Восторг башмачника доходил до безумия. Забыв свою обыкновенную застенчивость, он бросился целовать Полиньку, потом Надежду Сергеевну, потом опять Полиньку, и радостные слезы ручьями текли по его бледному лицу, которое в ту минуту было прекрасно; необычайное одушевление придало ему энергию и выразительность, которой недоставало в лице доброго Карла Иваныча.

Глава IV

ПЕРЕВОРОТЫ В СТРУННИКОВОМ ПЕРЕУЛКЕ

Все пришло в прежний порядок. Башмачник в течение недели почти каждый день бегал в улицу, где жил горбун, и, наконец, успокоился, убедившись, что горбун выехал из Петербурга. Успокоилась и Полинька. Но в характере ее произошла значительная перемена. Уже очень давно не получала она ни строчки от Каютина. Сомнение мучило ее, но гордость мешала ей передать кому-нибудь свои опасения. Веселость ее сменилась раздражительностью; часто смеялась она без всякой причины и от смеха вдруг переходила к слезам. Работа ей опротивела. Трудолюбивая Полинька стала ветреной и капризной, часто выходила со двора без всякой нужды, даже делала долги, а потом сердилась на башмачника, который был вечно у ней во всем виноват. Что касается до Каютина, то она старалась показать, что забыла о нем; но стоило упомянуть его имя, чтоб рассердить ее.
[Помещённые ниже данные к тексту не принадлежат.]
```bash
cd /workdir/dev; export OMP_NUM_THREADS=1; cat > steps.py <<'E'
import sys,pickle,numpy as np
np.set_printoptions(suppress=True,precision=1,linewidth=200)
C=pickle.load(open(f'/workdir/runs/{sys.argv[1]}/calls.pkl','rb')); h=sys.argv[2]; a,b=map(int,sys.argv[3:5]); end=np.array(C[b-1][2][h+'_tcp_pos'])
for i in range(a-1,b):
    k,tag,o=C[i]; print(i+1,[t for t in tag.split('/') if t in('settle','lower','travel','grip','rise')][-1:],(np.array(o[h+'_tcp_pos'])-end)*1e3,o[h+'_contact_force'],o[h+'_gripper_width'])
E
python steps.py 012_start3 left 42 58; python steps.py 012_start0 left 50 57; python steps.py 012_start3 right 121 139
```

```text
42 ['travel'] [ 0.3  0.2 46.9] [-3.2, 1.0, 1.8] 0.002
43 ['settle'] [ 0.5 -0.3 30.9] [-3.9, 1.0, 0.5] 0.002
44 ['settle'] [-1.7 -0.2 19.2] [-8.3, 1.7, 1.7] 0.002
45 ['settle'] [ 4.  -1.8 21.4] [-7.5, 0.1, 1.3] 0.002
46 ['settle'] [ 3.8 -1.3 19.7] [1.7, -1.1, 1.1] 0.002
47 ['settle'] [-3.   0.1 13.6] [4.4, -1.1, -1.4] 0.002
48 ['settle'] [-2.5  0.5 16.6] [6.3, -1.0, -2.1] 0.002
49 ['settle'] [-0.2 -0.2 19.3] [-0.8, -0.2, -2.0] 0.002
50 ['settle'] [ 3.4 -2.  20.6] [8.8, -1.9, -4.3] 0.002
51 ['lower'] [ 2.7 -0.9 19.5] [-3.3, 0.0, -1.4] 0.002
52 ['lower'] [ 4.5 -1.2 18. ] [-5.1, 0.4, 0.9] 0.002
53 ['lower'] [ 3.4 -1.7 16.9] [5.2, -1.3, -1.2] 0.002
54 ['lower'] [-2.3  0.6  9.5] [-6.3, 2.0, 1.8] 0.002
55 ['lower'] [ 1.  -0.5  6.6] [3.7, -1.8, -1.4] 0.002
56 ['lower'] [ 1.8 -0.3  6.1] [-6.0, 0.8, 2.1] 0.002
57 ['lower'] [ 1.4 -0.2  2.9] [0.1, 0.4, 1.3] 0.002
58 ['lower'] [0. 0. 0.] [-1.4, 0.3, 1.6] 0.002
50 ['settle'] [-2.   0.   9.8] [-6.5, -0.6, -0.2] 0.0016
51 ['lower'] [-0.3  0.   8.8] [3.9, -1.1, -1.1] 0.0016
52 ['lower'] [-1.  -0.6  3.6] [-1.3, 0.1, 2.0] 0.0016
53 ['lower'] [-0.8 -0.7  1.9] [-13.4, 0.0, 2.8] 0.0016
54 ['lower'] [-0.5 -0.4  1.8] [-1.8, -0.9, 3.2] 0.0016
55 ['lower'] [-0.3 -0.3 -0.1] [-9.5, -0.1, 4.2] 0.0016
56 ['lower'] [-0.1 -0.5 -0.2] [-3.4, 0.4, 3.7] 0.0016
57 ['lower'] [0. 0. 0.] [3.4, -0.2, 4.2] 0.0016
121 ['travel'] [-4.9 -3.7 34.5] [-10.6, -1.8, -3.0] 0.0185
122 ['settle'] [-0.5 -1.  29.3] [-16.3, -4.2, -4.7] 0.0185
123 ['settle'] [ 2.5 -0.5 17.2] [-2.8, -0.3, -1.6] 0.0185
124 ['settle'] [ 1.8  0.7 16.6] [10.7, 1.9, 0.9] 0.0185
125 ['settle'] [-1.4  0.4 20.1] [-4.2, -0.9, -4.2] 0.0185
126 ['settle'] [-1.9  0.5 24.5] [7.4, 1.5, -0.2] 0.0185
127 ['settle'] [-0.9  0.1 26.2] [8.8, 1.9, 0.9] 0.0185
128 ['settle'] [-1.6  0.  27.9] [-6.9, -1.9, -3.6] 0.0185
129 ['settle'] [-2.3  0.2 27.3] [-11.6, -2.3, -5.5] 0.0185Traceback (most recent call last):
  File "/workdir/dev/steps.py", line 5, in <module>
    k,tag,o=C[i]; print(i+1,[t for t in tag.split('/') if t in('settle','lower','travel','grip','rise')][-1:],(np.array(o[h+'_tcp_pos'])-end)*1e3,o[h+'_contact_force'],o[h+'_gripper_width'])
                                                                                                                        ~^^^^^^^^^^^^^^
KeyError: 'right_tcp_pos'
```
Раз башмачник застал ее в слезах и стал утешать, как умел, думая, что она плачет о своем женихе. Он угадал. Но Полинька вспыхнула при мысли, что о ней жалеют, как о покинутой. Она отерла слезы, гордо посмотрела в лицо башмачнику и сказала:

– Господи! чего вы не выдумаете! я стану плакать о нем? да я его давно забыла!

– Так вы его не любите больше? – быстро спросил башмачник.

Полинька громко засмеялась и подошла к зеркалу, будто пригладить волосы, но больше затем, чтоб скрыть слезы, вновь выступившие.

– Да, теперь, – говорила она, небрежно повертываясь перед зеркалом, – хоть приди и умри он передо мной, так я не пойду…

– Так вы уж за него не пойдете? – едва скрывая радость, перебил башмачник.

– Ни за никого! – грозно сказала Полинька, повернув к нему голову.

Он так смутился и струсил, что чуть не вскрикнул.

Пригладив волосы, Полинька надела салоп и шляпку и подошла к нему.